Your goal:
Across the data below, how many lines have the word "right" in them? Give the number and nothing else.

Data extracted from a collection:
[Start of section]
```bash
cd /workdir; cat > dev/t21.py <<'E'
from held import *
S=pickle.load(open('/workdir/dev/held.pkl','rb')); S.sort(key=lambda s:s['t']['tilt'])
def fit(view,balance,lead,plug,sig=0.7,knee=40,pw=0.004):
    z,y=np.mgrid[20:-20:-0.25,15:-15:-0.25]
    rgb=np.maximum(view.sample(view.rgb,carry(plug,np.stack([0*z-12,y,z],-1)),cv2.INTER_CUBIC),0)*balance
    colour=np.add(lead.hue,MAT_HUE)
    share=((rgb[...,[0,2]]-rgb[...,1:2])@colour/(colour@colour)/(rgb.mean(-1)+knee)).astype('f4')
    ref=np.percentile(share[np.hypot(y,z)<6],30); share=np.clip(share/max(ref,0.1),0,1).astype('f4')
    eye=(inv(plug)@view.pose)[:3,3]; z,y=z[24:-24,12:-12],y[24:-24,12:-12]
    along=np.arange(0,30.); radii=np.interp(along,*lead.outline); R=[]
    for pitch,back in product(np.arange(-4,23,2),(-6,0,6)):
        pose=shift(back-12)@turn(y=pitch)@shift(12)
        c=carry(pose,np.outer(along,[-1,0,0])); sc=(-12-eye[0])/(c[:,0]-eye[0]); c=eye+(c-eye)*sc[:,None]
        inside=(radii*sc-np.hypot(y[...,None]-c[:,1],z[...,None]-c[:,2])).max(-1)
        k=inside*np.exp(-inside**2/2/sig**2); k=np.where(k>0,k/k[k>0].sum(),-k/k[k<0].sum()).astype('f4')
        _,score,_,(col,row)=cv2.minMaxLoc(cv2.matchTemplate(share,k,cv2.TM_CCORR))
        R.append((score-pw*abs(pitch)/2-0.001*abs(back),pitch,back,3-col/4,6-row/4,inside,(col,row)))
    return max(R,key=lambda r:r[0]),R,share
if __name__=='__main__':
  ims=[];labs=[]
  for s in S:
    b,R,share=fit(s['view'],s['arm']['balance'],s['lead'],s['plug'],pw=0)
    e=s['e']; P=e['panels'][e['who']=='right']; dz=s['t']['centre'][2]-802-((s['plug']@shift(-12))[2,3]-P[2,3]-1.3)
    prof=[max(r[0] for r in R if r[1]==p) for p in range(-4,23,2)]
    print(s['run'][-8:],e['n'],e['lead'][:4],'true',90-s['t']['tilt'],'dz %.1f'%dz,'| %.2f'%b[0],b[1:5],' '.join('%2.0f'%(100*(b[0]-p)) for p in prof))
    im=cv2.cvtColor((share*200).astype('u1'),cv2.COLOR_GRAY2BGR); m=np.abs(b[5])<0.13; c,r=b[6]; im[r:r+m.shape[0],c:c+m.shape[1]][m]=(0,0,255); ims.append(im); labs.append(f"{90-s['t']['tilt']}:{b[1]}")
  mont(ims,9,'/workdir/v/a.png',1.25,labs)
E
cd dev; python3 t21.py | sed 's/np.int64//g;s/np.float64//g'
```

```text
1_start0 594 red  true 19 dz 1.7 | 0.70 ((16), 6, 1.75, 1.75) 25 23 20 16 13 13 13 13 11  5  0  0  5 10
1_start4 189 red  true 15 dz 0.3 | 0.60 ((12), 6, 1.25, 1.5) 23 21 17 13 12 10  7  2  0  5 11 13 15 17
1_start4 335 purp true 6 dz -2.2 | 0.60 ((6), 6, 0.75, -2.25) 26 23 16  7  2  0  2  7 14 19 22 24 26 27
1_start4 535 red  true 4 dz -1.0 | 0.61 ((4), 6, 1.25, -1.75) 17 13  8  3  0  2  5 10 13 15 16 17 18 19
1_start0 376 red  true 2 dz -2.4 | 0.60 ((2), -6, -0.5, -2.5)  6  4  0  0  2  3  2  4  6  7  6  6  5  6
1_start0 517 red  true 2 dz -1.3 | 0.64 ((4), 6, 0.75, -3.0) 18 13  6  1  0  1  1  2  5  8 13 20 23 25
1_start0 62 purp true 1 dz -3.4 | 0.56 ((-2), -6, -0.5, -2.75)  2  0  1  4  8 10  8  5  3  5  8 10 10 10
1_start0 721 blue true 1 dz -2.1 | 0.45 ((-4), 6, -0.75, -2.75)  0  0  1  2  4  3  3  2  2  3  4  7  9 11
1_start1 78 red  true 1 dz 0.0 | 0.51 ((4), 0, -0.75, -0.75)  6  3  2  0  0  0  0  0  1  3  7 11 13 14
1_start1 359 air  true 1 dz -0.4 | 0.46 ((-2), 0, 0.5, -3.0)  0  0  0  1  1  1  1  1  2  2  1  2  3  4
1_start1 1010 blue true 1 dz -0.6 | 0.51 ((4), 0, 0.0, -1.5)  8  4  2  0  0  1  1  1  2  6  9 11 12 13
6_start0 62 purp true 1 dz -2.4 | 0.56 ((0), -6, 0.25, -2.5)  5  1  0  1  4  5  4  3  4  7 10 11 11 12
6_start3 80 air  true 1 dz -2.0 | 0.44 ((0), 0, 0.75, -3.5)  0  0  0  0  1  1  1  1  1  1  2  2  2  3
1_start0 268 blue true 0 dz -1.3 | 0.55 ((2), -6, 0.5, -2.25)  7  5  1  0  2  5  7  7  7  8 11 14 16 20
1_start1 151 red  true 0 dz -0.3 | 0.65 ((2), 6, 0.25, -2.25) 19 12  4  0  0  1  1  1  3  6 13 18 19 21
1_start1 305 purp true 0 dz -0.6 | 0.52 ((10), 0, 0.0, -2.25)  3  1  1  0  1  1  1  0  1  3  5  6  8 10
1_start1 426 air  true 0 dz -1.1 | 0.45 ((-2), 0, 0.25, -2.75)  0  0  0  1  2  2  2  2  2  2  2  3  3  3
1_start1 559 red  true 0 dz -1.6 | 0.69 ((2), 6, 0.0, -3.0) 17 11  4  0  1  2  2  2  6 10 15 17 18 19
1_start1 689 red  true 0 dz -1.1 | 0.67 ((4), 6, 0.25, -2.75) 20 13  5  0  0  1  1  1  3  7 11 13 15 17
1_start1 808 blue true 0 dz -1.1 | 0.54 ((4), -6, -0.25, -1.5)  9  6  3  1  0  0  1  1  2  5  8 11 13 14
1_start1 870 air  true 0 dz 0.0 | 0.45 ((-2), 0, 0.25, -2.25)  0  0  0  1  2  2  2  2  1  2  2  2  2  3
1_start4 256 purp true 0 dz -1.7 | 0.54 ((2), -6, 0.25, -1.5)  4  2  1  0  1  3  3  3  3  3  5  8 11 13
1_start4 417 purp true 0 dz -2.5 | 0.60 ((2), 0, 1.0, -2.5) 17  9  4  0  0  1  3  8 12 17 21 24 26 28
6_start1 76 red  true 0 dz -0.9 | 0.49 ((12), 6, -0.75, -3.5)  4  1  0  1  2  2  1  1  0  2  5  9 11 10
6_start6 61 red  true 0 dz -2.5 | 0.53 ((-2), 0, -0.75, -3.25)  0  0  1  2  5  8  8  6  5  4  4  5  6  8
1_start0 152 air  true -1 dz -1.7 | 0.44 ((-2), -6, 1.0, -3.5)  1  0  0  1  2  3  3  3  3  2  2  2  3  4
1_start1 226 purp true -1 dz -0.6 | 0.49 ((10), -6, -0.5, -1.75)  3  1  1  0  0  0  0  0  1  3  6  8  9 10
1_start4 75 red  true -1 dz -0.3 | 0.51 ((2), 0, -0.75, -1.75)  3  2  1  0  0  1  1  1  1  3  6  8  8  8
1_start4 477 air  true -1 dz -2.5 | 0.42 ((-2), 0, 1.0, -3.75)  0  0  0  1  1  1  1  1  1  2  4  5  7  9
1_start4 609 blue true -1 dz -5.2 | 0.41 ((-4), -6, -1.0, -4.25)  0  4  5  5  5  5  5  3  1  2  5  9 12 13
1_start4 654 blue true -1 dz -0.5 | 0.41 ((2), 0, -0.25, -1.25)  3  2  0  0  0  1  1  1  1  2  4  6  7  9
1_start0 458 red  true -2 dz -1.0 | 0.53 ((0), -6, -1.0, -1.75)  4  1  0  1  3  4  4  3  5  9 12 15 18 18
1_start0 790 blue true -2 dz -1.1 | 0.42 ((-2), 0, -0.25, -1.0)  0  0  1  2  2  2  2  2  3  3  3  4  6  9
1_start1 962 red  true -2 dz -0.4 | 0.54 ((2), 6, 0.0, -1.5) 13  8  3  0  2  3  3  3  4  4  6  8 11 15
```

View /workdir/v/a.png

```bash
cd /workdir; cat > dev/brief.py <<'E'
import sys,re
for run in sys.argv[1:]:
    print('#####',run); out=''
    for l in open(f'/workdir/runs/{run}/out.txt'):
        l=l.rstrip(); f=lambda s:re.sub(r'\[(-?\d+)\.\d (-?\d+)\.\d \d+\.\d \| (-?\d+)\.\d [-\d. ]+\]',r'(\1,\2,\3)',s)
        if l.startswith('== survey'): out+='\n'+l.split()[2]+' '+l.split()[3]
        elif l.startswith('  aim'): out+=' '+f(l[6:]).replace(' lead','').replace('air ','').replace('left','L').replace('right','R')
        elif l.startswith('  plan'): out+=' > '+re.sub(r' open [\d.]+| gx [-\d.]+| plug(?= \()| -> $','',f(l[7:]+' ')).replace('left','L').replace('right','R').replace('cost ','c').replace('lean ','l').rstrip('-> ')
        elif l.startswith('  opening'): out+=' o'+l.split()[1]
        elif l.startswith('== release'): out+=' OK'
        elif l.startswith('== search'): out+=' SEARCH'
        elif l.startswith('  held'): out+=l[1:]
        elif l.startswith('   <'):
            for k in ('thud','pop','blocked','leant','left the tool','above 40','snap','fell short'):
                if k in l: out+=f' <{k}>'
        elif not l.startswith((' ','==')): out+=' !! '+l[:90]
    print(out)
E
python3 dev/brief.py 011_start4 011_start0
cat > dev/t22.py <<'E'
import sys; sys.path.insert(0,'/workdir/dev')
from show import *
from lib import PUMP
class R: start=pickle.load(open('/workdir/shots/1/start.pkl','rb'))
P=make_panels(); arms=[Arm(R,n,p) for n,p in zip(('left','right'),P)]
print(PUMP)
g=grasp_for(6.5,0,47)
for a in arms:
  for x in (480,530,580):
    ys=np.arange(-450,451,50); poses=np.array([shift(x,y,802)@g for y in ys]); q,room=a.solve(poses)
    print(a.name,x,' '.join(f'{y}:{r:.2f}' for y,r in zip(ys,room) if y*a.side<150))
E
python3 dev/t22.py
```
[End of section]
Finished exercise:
4